The work at Sumgayit attracted many people from other parts of Azerbaijan, as well as Armenians, in addition to engineering experts and their families from Siberia and other parts of the Soviet Union. There had long been tensions before the 1920s between the Armenians, who were Christian, and the Azerbaijanis, who were Shiite Muslim, but there were few problems, religious or racial, until the 1980s. Indeed, there were no churches or mosques in the city. By 1990, there were between 200,000 and 265,000 people living there.
On February 29, 1988, before the breakup of the Soviet Union, ethnic tensions in Sumgayit resulted in attacks on ethnic Armenians that resulted in 26 being killed and several thousand injured; six Azerbaijanis also were killed.
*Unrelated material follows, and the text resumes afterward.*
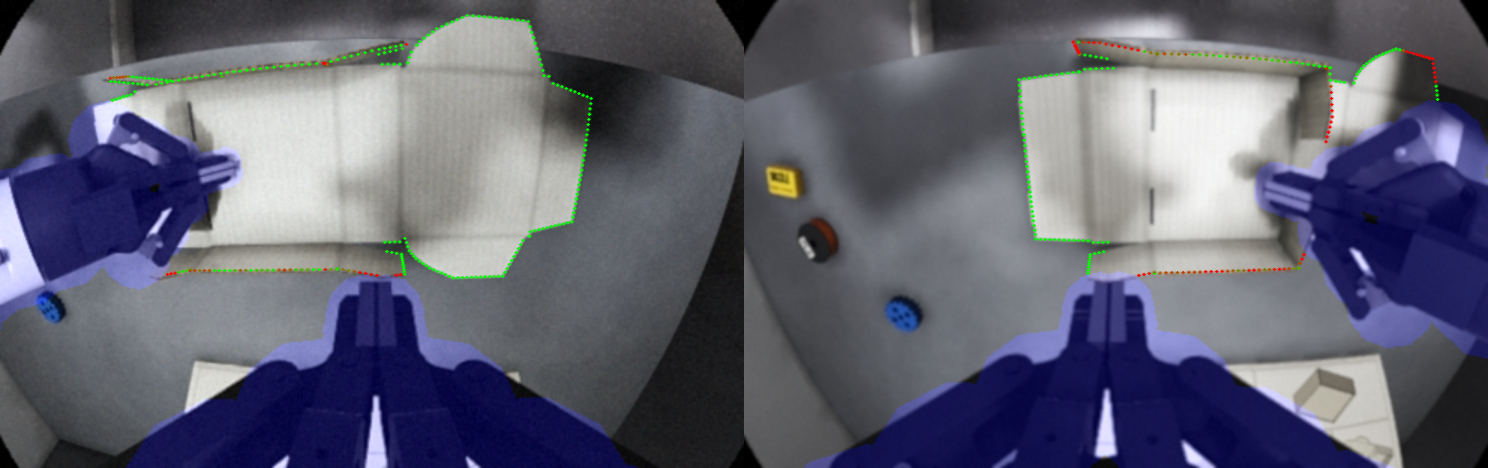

The rioting lasted for three days, and by the time it was over, some 2,000 of the estimated 10,000 Armenians in the city had fled. The Azerbaijani nationalists blamed the Armenians for inciting the rioting in their effort to discredit them. They also claimed that the fighting had started after reports of Azerbaijani homes being destroyed in Armenia. At the same time, there were immense tensions in the region of Nagorno-Karabakh, which was a mainly Armenian enclave within the Azerbaijani Soviet Socialist Republic. Disturbances within the Armenian Soviet Socialist Republic had seen as many as 3,5000 Azerbaijanis flee and be resettled in Sumgayit. Foreign visitors were barred from the region until August 1988, by which time tensions in Sumgayit had subsided. In January 1990, there were further tensions, causing the Soviet Union's central government, under direction from Mikhail Gorbachev, to send soldiers into Baku and Sumgayit.